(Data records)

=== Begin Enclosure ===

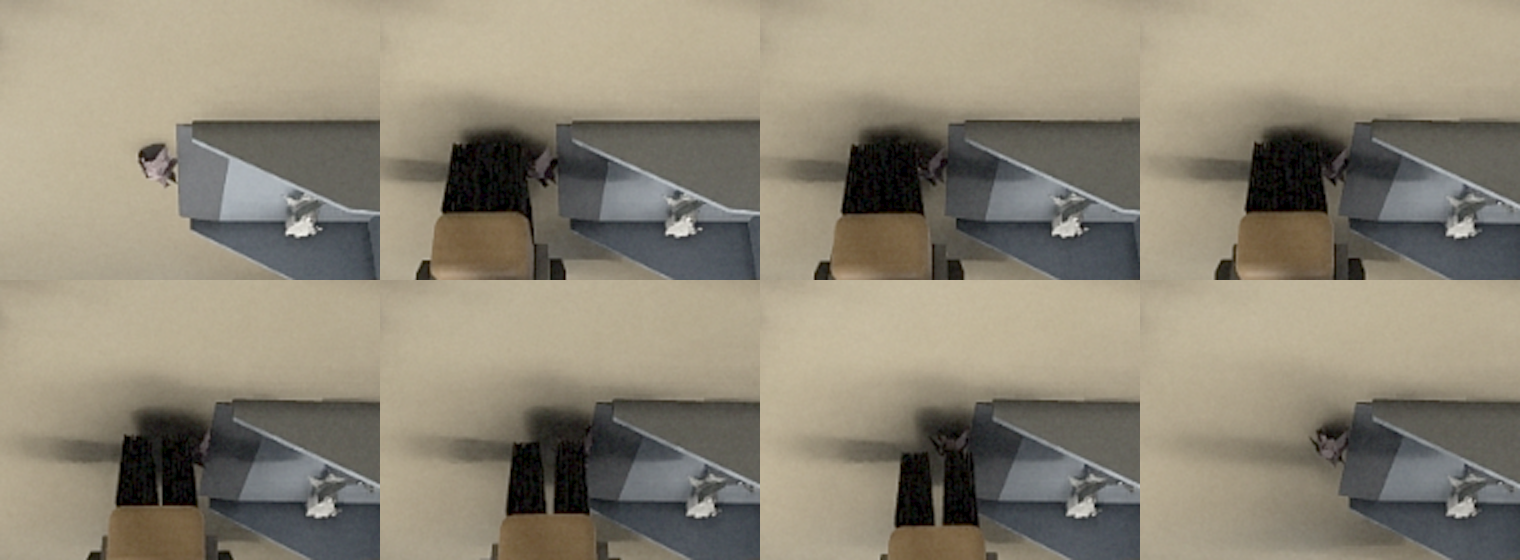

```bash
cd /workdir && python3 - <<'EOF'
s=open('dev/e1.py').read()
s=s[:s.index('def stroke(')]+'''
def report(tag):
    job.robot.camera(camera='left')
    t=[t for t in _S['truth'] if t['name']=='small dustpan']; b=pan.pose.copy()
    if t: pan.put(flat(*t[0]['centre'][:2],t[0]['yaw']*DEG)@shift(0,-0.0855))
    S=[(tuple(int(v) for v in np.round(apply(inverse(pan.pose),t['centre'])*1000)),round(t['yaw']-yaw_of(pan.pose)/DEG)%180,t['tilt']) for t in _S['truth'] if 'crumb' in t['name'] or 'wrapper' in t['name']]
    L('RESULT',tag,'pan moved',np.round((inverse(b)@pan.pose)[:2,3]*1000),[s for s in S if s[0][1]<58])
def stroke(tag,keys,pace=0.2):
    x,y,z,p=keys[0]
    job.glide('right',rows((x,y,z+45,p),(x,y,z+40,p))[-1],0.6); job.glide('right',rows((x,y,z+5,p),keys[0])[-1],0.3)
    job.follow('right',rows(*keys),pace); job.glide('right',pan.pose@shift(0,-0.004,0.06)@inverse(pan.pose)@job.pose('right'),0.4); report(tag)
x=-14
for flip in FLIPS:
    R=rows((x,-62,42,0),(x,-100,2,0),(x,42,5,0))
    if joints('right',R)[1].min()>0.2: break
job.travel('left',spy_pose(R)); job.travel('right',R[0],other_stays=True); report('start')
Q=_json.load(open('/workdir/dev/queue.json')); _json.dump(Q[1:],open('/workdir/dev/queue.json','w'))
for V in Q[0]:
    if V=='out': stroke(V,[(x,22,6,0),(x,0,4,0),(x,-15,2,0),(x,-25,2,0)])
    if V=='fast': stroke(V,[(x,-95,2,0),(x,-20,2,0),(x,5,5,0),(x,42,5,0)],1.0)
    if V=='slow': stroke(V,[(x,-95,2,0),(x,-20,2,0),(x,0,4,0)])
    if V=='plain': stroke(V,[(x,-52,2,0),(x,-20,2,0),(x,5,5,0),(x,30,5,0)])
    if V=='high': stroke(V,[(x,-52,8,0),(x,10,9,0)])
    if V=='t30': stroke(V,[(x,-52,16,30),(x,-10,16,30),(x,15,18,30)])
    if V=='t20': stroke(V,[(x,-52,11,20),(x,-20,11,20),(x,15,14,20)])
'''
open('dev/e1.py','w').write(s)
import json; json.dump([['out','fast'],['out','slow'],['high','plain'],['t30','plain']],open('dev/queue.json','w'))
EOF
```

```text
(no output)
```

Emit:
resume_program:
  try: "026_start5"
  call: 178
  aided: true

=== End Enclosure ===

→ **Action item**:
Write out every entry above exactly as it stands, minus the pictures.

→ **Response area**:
```bash
cd /workdir && python3 - <<'EOF'
s=open('dev/e1.py').read()
s=s[:s.index('def stroke(')]+'''
def report(tag):
    job.robot.camera(camera='left')
    t=[t for t in _S['truth'] if t['name']=='small dustpan']; b=pan.pose.copy()
    if t: pan.put(flat(*t[0]['centre'][:2],t[0]['yaw']*DEG)@shift(0,-0.0855))
    S=[(tuple(int(v) for v in np.round(apply(inverse(pan.pose),t['centre'])*1000)),round(t['yaw']-yaw_of(pan.pose)/DEG)%180,t['tilt']) for t in _S['truth'] if 'crumb' in t['name'] or 'wrapper' in t['name']]
    L('RESULT',tag,'pan moved',np.round((inverse(b)@pan.pose)[:2,3]*1000),[s for s in S if s[0][1]<58])
def stroke(tag,keys,pace=0.2):
    x,y,z,p=keys[0]
    job.glide('right',rows((x,y,z+45,p),(x,y,z+40,p))[-1],0.6); job.glide('right',rows((x,y,z+5,p),keys[0])[-1],0.3)
    job.follow('right',rows(*keys),pace); job.glide('right',pan.pose@shift(0,-0.004,0.06)@inverse(pan.pose)@job.pose('right'),0.4); report(tag)
x=-14
for flip in FLIPS:
    R=rows((x,-62,42,0),(x,-100,2,0),(x,42,5,0))
    if joints('right',R)[1].min()>0.2: break
job.travel('left',spy_pose(R)); job.travel('right',R[0],other_stays=True); report('start')
Q=_json.load(open('/workdir/dev/queue.json')); _json.dump(Q[1:],open('/workdir/dev/queue.json','w'))
for V in Q[0]:
    if V=='out': stroke(V,[(x,22,6,0),(x,0,4,0),(x,-15,2,0),(x,-25,2,0)])
    if V=='fast': stroke(V,[(x,-95,2,0),(x,-20,2,0),(x,5,5,0),(x,42,5,0)],1.0)
    if V=='slow': stroke(V,[(x,-95,2,0),(x,-20,2,0),(x,0,4,0)])
    if V=='plain': stroke(V,[(x,-52,2,0),(x,-20,2,0),(x,5,5,0),(x,30,5,0)])
    if V=='high': stroke(V,[(x,-52,8,0),(x,10,9,0)])
    if V=='t30': stroke(V,[(x,-52,16,30),(x,-10,16,30),(x,15,18,30)])
    if V=='t20': stroke(V,[(x,-52,11,20),(x,-20,11,20),(x,15,14,20)])
'''
open('dev/e1.py','w').write(s)
import json; json.dump([['out','fast'],['out','slow'],['high','plain'],['t30','plain']],open('dev/queue.json','w'))
EOF
```

```text
(no output)
```

Emit:
resume_program:
  try: "026_start5"
  call: 178
  aided: true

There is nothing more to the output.